Ultima sera di giugno, estate ormai acquisita, ma sembra fine settembre se non oltre.

Piove, l’aria è fresca. Nuvole grigie nascondono le vette delle montagne qui intorno mentre più in basso si sfilacciano in drappi nebbiosi che s’impigliano alle cime degli alberi, ombrando il paesaggio che altrimenti sarebbe inondato di luce e di calore.
Non ho sbagliato nell’indossare il gilet sopra la tshirt, la temperatura lo richiede, mentre Loki se la gode per questo frammento d’autunno inopinatamente caduto dal cielo nel mezzo dell’impeto estivo fino a qualche ora fa imperante – e che tornerà a breve a tiranneggiare, inesorabilmente.

In effetti è bello vivere questi cortocircuiti inaspettati, e non solo per il sollievo climatico che regalano. Ribaltano per qualche momento l’ordinarietà, generano l’inaspettato nel prevedibile, rimarcano – o illudono – che non tutto e non sempre va preso per scontato, anche quando verrebbe difficile non farlo. Bisognerebbe cortocircuitare spesso la visione del mondo nel quale viviamo: ribaltarne il punto di vista, metterlo sottosopra per capire se sta comunque in piedi oppure no, osservare una cosa che pare bianca e poi andare dalla parte opposta per osservarla da là e constatare se invece non appare nera.

Invece spesso questi cortocircuiti li viviamo con fastidio, qualcosa che non doveva accadere e che mette in discussione la “norma” sulla quale costruiamo le nostre certezze, a volte fin troppo comodamente. Sono irregolarità, certo, ma che in fondo definiscono ancora meglio la regola. Oppure che ne rivelano l’infondatezza. In ogni caso qualcosa di positivo e utile, per capire meglio il mondo e capirci meglio in esso.

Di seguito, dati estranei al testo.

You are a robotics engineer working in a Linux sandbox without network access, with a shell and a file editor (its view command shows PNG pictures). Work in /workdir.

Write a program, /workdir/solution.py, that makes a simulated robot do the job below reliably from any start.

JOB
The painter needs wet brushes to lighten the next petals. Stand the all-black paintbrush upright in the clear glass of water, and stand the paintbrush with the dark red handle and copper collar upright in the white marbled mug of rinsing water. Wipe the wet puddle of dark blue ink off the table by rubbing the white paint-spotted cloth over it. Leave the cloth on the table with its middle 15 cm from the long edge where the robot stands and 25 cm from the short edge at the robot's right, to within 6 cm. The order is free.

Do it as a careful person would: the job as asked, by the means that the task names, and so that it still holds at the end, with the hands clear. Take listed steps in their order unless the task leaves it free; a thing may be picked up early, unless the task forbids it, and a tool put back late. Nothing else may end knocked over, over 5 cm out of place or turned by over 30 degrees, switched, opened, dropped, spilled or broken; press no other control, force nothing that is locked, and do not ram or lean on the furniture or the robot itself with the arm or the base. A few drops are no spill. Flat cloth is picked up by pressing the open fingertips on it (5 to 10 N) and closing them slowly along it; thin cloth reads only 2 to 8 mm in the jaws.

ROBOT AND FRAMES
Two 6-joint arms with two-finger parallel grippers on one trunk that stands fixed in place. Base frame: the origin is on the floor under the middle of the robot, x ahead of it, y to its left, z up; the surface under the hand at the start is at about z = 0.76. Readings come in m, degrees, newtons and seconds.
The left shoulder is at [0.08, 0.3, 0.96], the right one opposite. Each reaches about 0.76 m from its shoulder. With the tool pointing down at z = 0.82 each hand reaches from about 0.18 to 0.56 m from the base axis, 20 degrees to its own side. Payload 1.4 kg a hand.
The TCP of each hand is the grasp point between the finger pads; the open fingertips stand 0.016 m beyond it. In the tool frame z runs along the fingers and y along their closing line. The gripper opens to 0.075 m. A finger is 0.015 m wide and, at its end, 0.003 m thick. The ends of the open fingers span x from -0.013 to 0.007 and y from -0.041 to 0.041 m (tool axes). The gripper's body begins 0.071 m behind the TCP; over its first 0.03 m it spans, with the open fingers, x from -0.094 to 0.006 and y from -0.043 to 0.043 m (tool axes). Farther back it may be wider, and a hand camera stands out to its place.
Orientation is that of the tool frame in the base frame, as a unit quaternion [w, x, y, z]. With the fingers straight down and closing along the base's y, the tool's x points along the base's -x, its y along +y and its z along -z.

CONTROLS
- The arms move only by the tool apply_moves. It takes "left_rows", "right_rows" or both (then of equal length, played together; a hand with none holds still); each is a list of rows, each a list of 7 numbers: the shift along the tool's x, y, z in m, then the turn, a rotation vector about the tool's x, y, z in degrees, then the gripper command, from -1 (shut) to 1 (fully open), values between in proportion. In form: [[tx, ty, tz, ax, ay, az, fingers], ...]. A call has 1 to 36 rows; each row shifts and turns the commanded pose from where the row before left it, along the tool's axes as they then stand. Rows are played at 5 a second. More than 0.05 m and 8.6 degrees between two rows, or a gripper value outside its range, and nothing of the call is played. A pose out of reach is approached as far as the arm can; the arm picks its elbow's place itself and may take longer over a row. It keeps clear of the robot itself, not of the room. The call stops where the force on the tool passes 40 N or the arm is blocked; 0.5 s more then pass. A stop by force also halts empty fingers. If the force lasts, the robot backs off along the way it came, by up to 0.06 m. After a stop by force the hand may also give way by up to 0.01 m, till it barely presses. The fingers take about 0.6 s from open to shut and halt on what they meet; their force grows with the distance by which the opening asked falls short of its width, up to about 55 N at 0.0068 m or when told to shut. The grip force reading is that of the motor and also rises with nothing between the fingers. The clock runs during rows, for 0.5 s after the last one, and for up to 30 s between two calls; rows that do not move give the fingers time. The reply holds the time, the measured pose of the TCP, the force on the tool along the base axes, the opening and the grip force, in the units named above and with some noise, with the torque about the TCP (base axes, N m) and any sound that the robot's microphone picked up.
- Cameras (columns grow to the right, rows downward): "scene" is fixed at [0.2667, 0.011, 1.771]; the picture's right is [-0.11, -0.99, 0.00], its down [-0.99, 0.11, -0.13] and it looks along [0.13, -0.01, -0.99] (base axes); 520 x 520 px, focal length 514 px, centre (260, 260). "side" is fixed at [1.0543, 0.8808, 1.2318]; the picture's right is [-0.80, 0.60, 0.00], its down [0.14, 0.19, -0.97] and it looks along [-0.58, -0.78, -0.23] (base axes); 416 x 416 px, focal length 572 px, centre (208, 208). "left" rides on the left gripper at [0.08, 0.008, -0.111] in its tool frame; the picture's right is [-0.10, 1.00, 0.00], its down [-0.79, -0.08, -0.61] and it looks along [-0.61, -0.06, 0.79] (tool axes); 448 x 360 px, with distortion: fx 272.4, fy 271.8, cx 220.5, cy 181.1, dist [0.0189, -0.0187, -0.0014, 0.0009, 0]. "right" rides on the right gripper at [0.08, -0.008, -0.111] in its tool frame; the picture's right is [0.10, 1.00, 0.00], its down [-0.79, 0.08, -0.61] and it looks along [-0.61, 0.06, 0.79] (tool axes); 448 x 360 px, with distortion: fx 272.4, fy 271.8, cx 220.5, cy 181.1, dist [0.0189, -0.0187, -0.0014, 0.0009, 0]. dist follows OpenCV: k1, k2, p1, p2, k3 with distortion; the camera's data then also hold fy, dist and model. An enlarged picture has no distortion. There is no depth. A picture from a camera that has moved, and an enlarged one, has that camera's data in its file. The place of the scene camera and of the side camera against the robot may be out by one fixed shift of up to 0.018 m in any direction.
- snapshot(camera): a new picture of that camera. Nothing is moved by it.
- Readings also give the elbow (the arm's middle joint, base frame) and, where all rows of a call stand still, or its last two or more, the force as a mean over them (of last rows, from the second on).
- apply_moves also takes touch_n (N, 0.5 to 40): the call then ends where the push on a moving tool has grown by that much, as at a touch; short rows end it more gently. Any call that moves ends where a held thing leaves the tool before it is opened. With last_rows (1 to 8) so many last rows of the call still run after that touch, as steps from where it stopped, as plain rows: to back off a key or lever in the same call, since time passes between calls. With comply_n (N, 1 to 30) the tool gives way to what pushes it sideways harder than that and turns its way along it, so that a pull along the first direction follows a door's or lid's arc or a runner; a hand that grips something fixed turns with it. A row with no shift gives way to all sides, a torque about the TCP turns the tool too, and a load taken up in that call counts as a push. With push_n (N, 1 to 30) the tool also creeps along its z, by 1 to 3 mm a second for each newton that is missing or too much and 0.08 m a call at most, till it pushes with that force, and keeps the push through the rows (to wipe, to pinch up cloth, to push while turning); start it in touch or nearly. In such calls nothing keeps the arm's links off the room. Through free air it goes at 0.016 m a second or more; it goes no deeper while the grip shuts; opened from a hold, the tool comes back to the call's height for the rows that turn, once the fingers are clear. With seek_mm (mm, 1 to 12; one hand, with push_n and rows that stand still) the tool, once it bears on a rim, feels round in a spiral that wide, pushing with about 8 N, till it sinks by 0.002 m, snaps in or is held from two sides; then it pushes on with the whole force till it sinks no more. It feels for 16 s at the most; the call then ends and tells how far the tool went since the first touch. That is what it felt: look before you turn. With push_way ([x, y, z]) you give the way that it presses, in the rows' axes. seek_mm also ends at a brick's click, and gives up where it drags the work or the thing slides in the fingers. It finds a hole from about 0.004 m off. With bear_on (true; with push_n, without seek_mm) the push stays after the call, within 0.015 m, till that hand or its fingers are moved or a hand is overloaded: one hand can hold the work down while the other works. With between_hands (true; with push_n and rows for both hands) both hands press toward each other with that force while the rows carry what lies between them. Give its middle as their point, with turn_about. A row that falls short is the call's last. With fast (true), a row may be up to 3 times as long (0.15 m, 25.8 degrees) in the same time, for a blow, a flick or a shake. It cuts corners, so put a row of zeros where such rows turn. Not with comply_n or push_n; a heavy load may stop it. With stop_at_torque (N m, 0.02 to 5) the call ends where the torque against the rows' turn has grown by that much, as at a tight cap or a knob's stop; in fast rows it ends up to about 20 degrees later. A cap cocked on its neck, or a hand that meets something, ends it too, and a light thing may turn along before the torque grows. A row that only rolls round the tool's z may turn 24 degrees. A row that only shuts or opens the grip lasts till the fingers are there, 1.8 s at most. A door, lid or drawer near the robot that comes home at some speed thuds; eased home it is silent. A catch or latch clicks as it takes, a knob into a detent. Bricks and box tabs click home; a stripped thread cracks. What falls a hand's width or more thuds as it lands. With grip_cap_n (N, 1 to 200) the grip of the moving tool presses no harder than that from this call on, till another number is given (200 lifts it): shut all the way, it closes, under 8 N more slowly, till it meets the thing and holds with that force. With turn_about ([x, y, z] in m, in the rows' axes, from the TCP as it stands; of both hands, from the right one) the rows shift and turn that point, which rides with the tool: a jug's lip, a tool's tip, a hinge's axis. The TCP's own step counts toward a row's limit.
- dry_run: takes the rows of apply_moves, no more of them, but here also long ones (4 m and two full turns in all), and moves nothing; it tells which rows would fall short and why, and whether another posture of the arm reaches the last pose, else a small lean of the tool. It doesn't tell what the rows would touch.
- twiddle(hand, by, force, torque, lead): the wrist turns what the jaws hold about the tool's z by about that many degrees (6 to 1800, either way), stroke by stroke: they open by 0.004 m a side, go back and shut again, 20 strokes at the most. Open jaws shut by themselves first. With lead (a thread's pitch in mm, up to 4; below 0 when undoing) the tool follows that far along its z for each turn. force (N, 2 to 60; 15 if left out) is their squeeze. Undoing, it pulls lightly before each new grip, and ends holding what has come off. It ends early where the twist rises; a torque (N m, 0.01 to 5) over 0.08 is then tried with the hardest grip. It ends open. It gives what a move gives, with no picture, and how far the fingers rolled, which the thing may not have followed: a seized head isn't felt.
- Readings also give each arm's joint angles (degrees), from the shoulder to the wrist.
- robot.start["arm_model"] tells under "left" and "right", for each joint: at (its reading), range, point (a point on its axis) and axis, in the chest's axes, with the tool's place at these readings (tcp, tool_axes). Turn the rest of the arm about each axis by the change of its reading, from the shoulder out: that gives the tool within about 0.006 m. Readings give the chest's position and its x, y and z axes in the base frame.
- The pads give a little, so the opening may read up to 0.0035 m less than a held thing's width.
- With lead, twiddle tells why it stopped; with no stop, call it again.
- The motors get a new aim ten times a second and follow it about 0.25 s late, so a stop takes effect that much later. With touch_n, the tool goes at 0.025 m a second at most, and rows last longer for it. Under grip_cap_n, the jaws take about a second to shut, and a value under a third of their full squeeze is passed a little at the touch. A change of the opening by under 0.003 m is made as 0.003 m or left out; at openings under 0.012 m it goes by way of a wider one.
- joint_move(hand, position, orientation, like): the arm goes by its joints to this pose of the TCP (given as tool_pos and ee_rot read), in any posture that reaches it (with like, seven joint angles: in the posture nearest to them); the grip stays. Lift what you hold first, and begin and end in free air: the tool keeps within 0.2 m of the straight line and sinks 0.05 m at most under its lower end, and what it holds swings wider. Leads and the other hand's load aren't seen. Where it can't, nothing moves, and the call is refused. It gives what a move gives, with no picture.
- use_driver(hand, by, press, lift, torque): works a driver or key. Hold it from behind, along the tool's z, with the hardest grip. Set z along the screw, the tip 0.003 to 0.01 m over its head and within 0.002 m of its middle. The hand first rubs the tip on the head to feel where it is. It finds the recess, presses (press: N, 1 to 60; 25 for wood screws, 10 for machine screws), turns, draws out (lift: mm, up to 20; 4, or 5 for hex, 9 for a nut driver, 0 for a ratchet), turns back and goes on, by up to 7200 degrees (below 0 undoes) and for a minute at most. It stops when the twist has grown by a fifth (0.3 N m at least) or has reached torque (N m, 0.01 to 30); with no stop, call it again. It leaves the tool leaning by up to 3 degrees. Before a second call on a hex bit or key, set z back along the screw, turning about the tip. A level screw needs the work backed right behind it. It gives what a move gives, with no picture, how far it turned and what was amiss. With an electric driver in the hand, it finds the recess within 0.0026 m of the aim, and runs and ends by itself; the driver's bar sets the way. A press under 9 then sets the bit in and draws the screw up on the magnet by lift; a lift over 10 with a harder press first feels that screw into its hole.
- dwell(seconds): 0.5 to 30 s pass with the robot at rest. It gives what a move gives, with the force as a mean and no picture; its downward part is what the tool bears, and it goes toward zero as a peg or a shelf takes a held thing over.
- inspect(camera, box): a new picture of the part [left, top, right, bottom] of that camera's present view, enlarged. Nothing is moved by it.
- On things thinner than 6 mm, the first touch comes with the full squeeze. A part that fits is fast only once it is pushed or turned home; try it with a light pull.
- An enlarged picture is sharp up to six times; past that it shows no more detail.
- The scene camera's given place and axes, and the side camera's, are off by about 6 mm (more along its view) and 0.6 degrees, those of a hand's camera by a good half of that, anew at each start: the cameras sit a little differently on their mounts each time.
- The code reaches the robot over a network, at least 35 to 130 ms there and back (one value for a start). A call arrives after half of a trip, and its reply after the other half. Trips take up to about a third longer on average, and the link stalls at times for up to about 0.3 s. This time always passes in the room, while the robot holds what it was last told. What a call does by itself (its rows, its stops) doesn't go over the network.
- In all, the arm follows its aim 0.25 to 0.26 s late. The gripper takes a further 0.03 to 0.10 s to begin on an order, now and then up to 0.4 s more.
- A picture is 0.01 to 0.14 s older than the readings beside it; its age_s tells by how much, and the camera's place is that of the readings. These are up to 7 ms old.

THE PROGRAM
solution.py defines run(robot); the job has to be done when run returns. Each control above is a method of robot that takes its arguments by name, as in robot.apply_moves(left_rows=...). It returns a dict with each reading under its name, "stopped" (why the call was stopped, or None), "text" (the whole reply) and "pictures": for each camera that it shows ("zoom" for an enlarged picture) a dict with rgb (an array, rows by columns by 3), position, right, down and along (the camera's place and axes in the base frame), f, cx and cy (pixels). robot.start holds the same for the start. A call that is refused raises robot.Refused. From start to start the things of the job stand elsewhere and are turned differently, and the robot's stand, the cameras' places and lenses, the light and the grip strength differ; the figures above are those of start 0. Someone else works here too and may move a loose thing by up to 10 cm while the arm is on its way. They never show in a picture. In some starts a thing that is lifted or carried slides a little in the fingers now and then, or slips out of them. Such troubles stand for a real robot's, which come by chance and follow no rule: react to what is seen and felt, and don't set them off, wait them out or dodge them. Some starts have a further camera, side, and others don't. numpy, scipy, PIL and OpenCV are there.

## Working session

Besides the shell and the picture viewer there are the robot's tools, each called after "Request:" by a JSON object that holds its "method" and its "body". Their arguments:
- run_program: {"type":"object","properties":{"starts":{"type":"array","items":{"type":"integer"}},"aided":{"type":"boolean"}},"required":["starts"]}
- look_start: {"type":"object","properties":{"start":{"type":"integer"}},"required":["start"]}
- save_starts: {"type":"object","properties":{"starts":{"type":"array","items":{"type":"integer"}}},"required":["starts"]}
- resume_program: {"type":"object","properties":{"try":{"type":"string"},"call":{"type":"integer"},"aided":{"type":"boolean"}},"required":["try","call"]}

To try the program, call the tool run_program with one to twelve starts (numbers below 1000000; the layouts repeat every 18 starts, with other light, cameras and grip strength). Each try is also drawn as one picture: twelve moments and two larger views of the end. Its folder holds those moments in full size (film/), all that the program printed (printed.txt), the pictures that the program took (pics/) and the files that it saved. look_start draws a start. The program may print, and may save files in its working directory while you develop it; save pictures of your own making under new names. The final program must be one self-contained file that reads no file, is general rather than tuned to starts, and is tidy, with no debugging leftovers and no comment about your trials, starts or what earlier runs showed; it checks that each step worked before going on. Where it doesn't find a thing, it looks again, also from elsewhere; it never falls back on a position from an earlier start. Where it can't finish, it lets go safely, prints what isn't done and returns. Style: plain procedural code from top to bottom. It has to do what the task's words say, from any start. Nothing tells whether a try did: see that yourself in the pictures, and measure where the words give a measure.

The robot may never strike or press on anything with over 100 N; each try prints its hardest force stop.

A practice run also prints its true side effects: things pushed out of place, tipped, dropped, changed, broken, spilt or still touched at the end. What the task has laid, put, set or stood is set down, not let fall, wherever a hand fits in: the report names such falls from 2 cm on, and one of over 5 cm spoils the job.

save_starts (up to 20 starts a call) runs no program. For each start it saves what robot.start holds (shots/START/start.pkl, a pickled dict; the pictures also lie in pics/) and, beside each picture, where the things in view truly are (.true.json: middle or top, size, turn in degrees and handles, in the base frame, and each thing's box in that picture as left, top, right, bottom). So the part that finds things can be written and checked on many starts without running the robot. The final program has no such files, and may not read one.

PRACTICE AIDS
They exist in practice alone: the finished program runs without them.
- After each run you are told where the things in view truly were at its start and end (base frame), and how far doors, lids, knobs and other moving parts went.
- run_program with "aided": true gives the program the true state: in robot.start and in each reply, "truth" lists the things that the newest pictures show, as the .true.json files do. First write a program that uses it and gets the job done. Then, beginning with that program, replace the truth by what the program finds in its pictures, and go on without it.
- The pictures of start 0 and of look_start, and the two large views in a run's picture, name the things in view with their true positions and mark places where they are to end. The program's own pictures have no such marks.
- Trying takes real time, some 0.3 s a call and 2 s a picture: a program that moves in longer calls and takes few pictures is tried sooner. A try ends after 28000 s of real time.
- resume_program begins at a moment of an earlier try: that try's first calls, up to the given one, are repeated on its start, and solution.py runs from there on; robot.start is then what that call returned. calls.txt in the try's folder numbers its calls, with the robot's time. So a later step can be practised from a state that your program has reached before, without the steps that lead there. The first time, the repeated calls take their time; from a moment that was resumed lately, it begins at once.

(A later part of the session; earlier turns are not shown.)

Fa bene Loki a godere di questi momenti, devo seguire il suo “consiglio”. Già domani, forse, il caldo asfissiante tornerà a bollire ogni cosa e la luminosità lividamente abbacinante del paesaggio ci farà rimpiangere le ombre fresche e madide di quel sottosopra inatteso e speciale in un’ordinaria giornata estiva.